Crews have been scouring Port Phillip Bay for any sign of TV camera operator James Rose and pilot Stephen Gale after their Jetworks Aviation flight went down about 1.45pm on Sunday.

We will bring you the latest as more details emerge.

Tasmanian council worker dies after accident involving ride-on mower

A remote community in Tasmania is in shock after the death of a council worker in an accident involving a ride-on mower, AAP reports.

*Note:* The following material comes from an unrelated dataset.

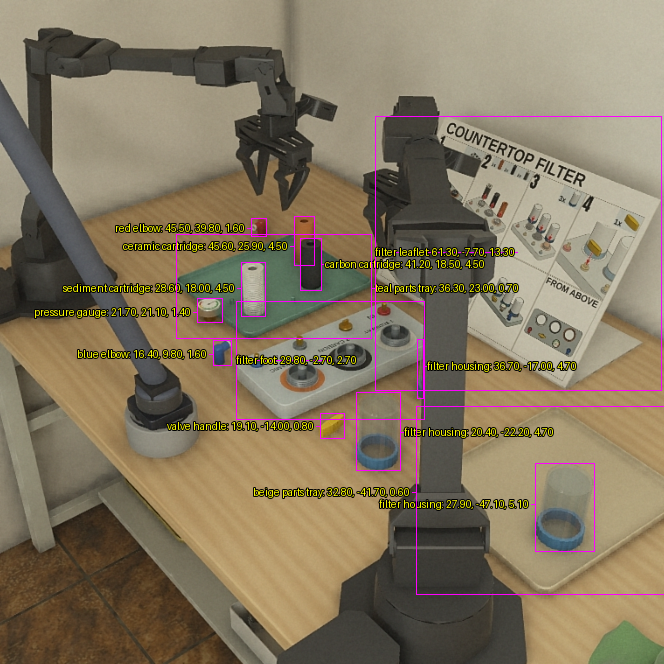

Emergency services were called to a memorial park at Zeehan about 5pm on Monday after a man in his 30s was found under the machine.

The man, who worked for the West Coast Council, died at the scene. West Coast mayor Shane Pitt said:

The entire community is in shock over this terrible incident.

No one expects their loved ones not to come home from work.

We will provide every support necessary to those affected by this tragedy, including the family, friends, and employees and contractors of the council.

Zeehan, on Tasmania’s west coast, has a population of about 700 people.

WorkSafe Tasmania has been notified and reports are being prepared for the coroner.

Pitt said it would be inappropriate to comment further while the matter was being investigated.